Robinhood Markets is considering launching US retirement accounts, chief executive and co-founder Vlad Tenev said in an online seminar with users of its trading app looking to participate in its initial public offering, which is set to price next week.
The online broker has about 18 million funded investment accounts on its platform, most of which are held by retail traders.
Offering individual retirement accounts, or IRAs, and Roth IRAs, which offer tax advantages to those saving for retirement, would allow Robinhood to tap a vast market.
Americans held $12.6 trillion in IRAs at the end of March, up 2.8 per cent from the end of December, according to the Investment Company Institute.
"We are interested in building more account types, including IRAs and Roth IRAs; we have been hearing that a lot from our customers.
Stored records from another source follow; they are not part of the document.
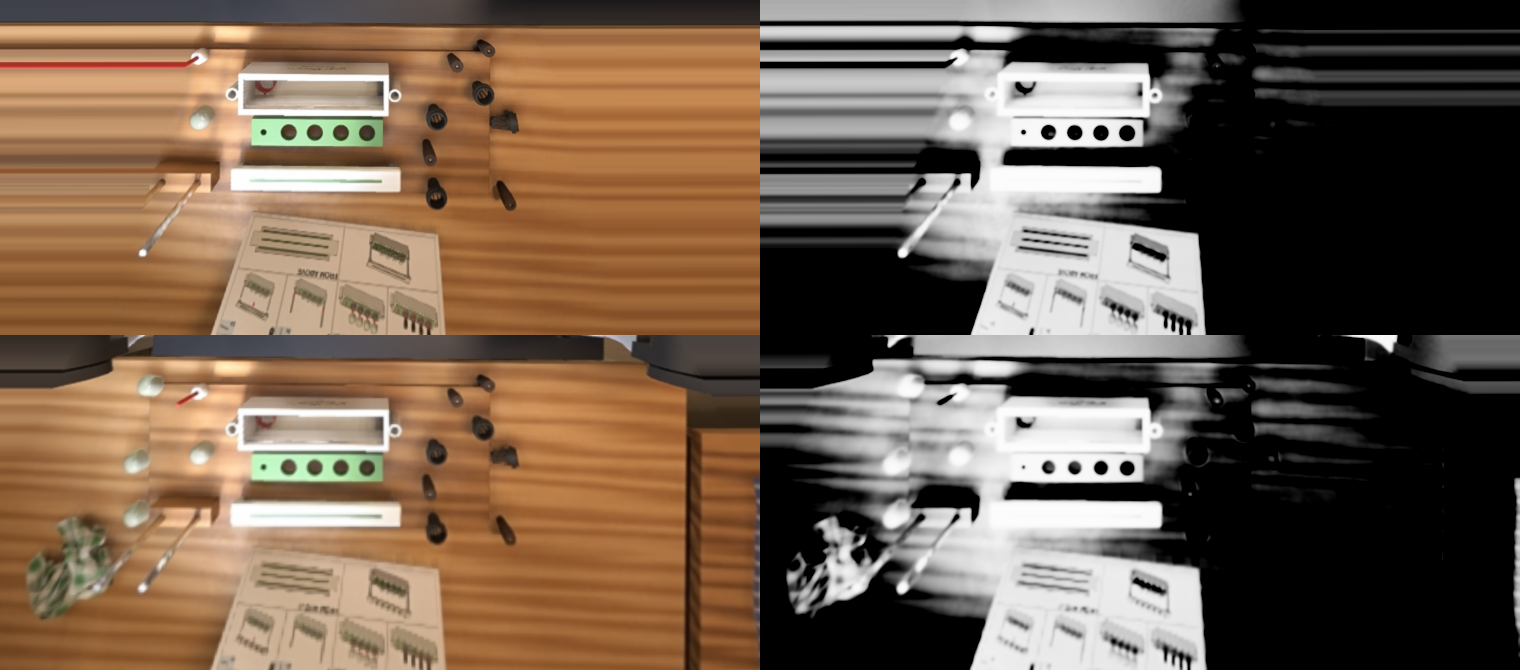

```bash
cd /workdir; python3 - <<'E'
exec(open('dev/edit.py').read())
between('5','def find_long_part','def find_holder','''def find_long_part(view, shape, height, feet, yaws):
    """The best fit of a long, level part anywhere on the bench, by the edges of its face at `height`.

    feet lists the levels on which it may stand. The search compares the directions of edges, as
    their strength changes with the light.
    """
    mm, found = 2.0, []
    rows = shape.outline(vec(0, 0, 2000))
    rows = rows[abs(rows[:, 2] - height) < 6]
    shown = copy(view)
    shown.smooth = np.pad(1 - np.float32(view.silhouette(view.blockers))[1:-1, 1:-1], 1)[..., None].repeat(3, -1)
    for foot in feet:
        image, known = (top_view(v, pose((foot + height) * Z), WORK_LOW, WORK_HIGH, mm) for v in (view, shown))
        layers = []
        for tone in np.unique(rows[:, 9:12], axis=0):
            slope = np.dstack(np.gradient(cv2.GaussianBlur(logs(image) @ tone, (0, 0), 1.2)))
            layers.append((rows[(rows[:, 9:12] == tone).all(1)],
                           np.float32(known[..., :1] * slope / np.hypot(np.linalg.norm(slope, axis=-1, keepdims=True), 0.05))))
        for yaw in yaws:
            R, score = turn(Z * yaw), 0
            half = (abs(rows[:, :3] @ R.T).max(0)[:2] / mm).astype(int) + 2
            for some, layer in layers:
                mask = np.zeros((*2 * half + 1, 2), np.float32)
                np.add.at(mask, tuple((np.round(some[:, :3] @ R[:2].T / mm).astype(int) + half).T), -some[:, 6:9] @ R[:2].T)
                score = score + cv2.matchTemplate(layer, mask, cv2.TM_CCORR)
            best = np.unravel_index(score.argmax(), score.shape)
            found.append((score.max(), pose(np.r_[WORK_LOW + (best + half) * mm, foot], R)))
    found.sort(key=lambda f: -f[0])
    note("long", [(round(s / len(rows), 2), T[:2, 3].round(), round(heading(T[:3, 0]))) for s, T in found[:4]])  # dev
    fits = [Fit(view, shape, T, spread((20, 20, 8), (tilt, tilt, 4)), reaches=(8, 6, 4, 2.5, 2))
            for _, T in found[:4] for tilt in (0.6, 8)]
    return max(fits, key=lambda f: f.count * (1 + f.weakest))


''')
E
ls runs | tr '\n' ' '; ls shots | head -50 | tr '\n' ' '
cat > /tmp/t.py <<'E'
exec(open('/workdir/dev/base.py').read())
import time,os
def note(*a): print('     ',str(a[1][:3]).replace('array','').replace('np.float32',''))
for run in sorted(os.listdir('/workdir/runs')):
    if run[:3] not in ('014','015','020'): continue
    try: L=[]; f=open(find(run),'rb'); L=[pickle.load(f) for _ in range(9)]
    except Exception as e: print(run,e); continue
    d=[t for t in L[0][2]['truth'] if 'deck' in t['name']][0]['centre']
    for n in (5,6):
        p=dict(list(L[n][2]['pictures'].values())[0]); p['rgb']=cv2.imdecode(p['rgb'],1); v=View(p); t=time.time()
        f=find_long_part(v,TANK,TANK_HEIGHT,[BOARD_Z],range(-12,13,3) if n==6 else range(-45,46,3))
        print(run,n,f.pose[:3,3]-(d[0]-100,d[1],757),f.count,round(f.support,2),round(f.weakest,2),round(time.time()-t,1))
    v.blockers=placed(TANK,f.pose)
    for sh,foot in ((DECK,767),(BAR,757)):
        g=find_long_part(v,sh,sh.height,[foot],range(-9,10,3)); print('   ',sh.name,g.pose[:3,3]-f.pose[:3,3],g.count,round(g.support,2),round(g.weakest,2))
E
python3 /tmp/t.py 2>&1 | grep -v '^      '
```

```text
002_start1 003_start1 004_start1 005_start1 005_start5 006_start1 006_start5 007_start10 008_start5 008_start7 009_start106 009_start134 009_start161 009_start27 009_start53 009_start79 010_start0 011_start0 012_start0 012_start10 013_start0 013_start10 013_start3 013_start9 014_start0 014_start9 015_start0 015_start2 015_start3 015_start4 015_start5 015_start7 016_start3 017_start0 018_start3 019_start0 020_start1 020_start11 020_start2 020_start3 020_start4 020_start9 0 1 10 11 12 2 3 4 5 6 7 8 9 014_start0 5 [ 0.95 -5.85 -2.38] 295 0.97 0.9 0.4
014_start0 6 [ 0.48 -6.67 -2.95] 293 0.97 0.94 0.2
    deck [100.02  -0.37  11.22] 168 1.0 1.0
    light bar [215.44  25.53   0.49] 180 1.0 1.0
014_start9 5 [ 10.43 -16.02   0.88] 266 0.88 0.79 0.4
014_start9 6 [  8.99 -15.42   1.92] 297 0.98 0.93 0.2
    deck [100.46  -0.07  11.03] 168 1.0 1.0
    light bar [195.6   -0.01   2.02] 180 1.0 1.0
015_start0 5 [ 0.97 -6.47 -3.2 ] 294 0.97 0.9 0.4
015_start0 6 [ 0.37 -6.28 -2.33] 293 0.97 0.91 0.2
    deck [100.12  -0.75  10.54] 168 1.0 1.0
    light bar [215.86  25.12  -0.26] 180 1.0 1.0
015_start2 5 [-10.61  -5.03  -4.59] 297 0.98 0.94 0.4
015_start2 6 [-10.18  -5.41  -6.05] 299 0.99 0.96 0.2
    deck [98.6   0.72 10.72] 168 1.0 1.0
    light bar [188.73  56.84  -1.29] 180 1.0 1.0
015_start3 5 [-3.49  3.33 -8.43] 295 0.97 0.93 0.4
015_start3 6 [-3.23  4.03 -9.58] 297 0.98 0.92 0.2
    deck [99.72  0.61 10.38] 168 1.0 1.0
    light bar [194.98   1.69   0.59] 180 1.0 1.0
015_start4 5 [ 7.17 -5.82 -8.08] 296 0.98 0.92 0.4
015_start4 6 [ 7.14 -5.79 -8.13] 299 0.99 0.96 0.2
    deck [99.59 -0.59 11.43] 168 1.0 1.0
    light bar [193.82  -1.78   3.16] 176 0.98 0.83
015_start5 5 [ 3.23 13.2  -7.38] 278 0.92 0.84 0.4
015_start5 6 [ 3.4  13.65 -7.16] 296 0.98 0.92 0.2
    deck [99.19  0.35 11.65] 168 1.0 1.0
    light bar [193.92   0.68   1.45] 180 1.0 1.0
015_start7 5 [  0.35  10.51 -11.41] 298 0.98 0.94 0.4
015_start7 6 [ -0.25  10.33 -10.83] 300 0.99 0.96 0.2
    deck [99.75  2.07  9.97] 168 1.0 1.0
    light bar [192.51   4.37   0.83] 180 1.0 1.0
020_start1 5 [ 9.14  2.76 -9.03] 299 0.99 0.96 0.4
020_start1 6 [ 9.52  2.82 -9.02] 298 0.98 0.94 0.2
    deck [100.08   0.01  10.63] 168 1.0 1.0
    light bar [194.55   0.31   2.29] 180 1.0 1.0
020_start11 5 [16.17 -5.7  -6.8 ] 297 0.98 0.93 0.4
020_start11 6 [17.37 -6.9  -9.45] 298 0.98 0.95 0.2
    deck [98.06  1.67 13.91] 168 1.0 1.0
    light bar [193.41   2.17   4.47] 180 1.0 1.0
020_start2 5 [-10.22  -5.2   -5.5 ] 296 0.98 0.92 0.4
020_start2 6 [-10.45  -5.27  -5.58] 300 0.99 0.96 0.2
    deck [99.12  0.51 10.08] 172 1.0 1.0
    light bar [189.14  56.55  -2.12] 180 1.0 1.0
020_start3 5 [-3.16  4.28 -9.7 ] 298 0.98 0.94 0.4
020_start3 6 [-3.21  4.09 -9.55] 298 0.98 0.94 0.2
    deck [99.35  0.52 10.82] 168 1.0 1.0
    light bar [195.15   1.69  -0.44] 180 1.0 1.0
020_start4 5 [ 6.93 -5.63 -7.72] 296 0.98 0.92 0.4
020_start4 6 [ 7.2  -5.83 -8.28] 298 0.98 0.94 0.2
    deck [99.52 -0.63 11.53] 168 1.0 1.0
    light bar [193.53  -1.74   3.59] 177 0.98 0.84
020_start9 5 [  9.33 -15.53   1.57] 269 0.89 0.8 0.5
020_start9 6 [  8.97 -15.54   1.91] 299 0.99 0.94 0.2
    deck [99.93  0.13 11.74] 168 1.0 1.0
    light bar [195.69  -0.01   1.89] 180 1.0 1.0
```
We want to make first-time investors [become] long-term investors," said Mr Tenev, in response to an investor question during the online seminar on Saturday.
Due to the penalties involved in withdrawing money, IRAs tend to attract long-term investments, rather than the quick flip in stocks, options and cryptocurrencies that some investors turn to Robinhood for.
"We see evidence that the majority of our customers are primarily buy and hold," said Mr Tenev.
Robinhood, which is seeking a valuation of up to $35 billion in its IPO, has said it will allocate 20 per cent to 35 per cent of shares offered to its users, an unusual move for a high-profile offering.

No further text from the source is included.